Escribo en Google la palabra disforia. Desde que inicié mi tránsito, cuando me di cuenta de que había algo que no me acomodaba, me dijeron que ese era el concepto que se me asignó para adecuarme a una sintomatología. Y no sabría explicarlo bien, había algo en el espejo, en la memoria que me juega siempre bromas con sus fallas y ficciones, en las palabras que me recortaban, en el nombre que dejó de nombrarme en bocas ajenas. Al entrar en los resultados de mi búsqueda, lo primero que aparece es una publicación de la Clínica Mayo. Entonces me doy cuenta que mi madre y su religiosidad no son el único problema, es que el mundo ve en mi identidad algo que se padece como una enfermedad. Porque seguido de ello aparece confusión, angustia, depresión, ansiedad.

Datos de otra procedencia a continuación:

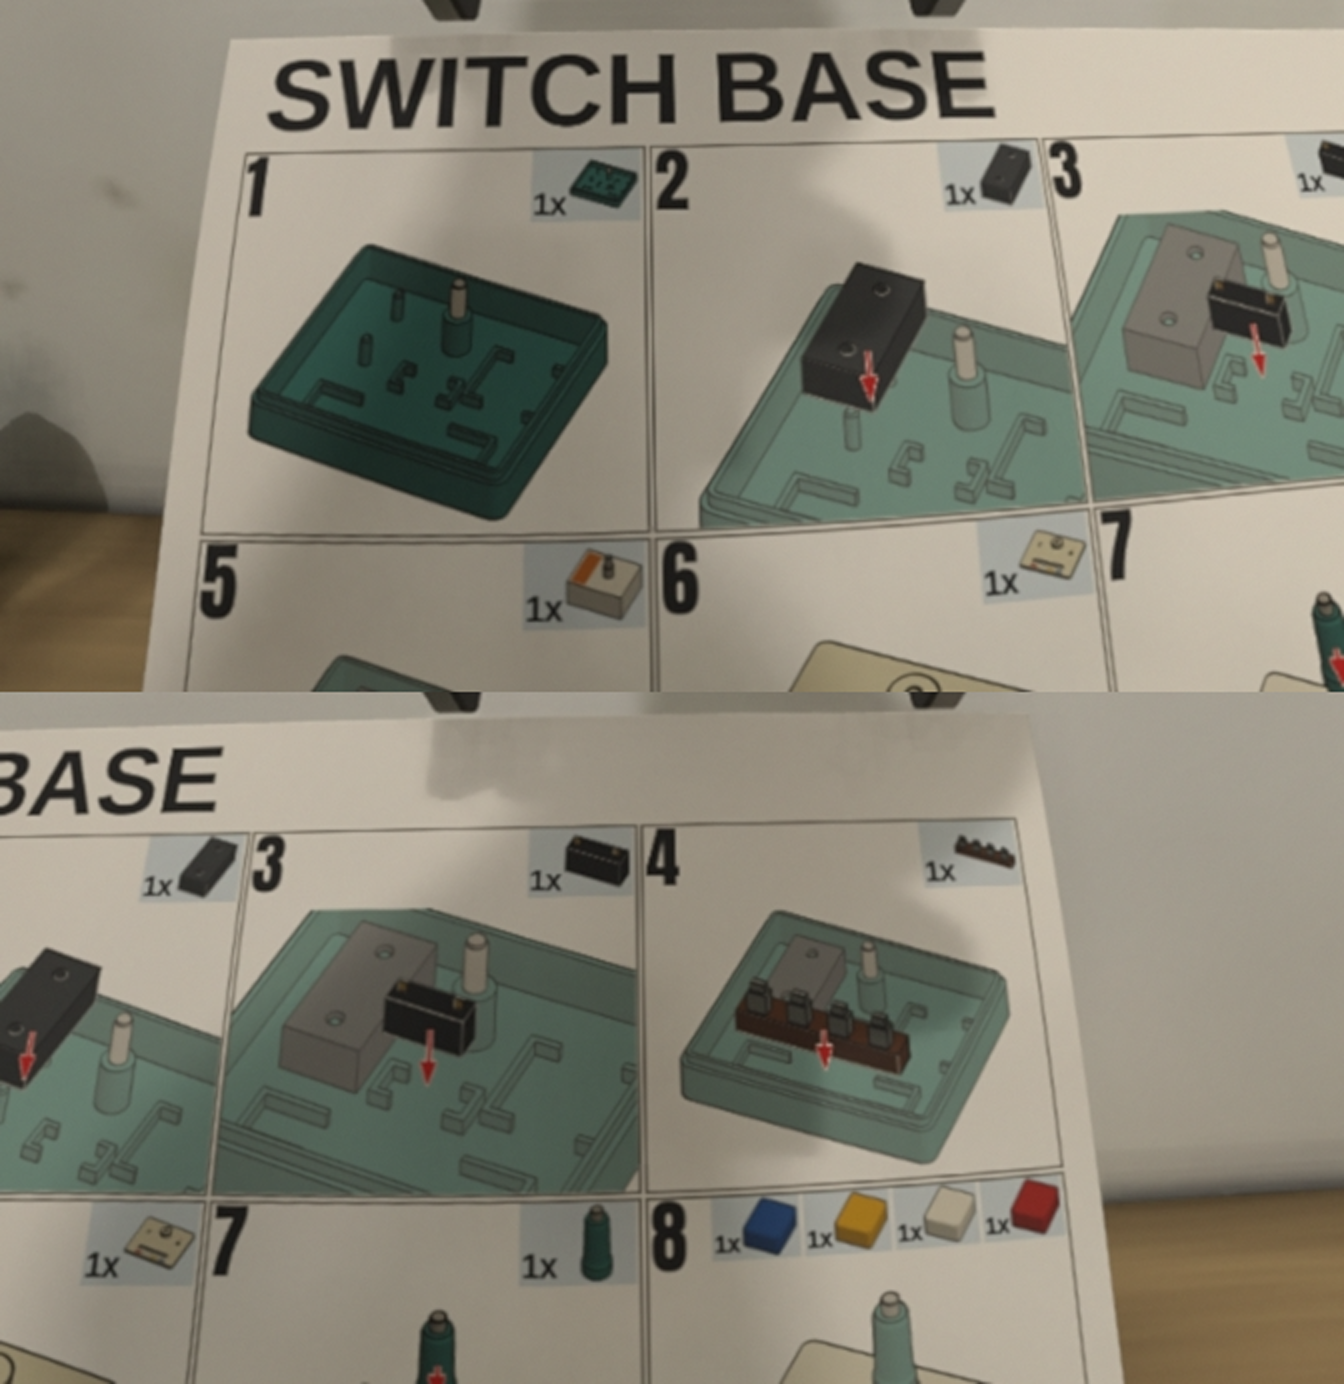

Me pregunto qué me gustaría que apareciera al escribir la palabra transgénero. Y, después de un rato, de un recuerdo en el que Paul Preciado habla en mi cabeza sobre este asunto como una cuestión de cruces, pienso que me gustaría que apareciera la imagen de un viaje, un movimiento que va de palabra en palabra y que se posa de una u otra manera en el cuerpo, un soporte que permite hacer de la migración de identidades un modo de vida, un estar presente a través de una pregunta eterna por la que siempre habrá que buscar una respuesta.